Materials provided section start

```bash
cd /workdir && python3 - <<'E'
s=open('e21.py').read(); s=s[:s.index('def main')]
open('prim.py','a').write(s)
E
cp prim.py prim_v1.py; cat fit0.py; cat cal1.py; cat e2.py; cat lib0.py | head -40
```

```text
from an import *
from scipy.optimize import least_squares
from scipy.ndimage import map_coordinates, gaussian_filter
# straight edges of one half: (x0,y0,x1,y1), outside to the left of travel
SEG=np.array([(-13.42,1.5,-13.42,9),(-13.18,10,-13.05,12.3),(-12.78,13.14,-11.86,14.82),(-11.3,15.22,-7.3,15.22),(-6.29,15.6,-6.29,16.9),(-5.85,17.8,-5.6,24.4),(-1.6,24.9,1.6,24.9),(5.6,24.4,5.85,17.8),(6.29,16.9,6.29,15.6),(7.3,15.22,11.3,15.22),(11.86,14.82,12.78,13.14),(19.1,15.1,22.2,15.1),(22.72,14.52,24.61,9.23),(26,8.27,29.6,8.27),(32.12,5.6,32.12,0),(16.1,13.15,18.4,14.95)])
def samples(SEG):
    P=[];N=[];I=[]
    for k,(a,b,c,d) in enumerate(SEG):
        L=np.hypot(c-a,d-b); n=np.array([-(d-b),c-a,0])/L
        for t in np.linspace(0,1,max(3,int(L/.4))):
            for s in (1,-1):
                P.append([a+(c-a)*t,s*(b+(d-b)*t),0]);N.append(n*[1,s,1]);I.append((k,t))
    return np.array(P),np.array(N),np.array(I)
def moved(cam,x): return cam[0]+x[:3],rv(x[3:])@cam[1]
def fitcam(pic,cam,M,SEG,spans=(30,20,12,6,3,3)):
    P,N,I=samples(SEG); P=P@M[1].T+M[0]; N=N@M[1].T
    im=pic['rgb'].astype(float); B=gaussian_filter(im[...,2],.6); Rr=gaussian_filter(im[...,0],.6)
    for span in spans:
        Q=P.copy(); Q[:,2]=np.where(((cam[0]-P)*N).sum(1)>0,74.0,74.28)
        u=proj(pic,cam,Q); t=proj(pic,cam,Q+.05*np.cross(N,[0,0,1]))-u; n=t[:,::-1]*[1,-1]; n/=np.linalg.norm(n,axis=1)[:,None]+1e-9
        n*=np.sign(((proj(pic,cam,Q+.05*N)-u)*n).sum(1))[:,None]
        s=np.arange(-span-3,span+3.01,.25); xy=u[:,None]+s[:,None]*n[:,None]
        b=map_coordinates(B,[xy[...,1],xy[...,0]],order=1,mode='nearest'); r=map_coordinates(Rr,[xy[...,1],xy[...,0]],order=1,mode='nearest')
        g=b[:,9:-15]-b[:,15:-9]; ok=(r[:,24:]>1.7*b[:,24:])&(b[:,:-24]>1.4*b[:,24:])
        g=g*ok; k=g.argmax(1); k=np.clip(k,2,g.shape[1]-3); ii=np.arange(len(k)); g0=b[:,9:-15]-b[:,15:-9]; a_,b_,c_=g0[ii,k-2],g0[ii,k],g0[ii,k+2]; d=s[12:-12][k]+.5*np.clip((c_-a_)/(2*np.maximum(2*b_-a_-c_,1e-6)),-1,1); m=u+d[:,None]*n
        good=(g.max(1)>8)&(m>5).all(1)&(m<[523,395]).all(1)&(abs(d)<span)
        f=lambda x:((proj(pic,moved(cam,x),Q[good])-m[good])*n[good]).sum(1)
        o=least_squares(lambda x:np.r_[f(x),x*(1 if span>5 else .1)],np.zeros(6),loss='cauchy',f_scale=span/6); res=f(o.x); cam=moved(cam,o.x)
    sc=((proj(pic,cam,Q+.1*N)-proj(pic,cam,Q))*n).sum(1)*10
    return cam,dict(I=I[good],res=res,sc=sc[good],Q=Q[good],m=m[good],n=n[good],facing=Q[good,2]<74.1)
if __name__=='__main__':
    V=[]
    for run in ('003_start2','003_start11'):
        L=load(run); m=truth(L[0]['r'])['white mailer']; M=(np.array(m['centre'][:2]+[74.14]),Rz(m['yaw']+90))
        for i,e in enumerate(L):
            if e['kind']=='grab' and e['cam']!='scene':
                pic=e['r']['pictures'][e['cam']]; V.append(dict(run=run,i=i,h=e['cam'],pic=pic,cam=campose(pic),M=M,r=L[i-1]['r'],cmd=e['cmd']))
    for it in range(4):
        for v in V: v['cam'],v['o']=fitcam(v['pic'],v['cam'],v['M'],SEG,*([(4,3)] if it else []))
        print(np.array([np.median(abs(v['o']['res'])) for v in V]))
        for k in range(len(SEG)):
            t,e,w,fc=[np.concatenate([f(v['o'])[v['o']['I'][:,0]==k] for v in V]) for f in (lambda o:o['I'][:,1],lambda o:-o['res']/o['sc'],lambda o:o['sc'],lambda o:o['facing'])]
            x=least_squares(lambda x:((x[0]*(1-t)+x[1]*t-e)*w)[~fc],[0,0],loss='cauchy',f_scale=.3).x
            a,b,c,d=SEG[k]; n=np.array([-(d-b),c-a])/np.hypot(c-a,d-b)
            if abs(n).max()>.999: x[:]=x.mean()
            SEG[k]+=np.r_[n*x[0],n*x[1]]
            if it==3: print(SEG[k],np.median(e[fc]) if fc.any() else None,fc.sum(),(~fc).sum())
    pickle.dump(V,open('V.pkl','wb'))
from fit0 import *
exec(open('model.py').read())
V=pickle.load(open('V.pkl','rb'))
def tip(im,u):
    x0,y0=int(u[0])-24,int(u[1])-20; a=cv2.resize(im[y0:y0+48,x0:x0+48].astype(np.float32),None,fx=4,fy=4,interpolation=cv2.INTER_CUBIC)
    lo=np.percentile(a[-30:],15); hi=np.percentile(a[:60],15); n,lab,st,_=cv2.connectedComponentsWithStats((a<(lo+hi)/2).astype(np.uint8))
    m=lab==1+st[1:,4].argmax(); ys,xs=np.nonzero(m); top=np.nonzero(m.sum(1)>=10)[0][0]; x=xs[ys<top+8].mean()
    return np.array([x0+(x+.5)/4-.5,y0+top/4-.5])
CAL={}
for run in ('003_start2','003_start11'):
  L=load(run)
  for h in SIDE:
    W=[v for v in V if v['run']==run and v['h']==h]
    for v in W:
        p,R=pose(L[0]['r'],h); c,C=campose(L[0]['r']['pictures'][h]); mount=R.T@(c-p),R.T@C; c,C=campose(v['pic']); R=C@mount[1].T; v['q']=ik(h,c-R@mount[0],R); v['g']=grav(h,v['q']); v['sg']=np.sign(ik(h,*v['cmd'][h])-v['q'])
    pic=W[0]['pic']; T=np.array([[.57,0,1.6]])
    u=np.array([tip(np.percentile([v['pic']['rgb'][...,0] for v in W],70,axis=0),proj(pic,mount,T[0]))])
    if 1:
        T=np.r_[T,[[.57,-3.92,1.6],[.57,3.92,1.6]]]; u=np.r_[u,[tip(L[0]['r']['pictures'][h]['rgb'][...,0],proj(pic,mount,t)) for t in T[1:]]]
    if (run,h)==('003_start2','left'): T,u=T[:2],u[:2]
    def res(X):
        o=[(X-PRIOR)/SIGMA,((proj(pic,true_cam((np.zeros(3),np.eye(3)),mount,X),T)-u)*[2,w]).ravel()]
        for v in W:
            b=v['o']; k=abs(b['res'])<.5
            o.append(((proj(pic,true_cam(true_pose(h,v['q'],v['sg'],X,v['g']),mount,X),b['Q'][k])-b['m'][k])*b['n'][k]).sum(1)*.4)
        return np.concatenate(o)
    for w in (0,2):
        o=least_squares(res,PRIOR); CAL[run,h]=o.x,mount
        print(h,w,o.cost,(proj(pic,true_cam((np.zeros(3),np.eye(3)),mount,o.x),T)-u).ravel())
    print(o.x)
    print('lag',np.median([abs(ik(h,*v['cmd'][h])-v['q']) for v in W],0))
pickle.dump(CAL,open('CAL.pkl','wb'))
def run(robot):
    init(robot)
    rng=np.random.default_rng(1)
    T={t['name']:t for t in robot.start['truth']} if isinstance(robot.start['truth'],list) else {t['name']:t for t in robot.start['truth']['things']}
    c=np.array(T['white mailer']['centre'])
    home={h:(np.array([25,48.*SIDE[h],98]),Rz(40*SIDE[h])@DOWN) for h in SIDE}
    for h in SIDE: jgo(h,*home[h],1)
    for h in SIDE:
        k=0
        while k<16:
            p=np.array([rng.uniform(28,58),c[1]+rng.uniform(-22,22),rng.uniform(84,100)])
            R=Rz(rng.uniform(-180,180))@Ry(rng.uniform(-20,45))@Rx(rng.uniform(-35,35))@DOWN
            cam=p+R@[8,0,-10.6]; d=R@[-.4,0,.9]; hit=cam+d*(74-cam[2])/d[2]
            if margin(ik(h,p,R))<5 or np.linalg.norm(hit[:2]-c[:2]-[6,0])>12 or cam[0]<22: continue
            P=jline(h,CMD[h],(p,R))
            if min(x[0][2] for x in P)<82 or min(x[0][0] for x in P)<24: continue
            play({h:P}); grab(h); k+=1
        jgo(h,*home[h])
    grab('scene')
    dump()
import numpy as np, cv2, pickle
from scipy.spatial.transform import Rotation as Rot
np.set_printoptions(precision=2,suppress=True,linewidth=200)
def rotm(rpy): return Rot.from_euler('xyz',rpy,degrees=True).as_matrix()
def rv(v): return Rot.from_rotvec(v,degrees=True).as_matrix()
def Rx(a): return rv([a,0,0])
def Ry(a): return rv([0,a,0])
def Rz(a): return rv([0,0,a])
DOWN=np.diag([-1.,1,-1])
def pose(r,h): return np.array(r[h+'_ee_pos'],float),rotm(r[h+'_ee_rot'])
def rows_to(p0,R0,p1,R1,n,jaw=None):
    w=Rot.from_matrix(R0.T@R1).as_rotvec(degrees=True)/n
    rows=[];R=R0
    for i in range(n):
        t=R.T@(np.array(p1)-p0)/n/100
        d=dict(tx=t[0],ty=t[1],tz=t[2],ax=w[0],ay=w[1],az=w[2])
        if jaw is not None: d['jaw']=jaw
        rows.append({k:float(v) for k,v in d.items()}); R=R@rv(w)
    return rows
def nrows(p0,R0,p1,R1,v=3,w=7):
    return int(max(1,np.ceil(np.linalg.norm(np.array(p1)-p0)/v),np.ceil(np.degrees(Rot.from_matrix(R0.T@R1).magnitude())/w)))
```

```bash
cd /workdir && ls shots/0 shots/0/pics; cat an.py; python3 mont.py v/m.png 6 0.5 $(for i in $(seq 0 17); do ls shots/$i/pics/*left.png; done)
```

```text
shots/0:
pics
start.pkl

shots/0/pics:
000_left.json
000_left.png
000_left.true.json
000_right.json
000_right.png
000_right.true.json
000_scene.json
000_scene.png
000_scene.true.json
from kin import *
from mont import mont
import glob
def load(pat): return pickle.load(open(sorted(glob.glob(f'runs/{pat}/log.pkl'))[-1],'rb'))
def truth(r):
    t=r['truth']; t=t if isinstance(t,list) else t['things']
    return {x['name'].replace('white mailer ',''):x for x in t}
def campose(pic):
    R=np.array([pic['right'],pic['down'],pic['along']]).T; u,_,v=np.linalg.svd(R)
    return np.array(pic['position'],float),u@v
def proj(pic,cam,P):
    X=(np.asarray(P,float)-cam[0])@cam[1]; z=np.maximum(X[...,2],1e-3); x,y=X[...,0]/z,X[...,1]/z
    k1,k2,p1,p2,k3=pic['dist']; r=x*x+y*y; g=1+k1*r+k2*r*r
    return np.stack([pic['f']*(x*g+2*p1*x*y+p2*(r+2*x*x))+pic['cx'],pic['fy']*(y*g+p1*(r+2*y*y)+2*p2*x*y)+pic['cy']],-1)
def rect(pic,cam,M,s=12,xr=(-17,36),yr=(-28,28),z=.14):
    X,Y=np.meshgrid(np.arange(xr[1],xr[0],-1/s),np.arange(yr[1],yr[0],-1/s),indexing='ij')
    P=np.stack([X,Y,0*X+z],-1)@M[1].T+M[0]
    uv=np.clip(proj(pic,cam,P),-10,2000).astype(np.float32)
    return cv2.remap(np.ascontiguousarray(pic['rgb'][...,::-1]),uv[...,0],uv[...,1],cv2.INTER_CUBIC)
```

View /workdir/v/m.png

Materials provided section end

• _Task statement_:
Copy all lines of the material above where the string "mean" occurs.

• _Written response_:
            if abs(n).max()>.999: x[:]=x.mean()
    m=lab==1+st[1:,4].argmax(); ys,xs=np.nonzero(m); top=np.nonzero(m.sum(1)>=10)[0][0]; x=xs[ys<top+8].mean()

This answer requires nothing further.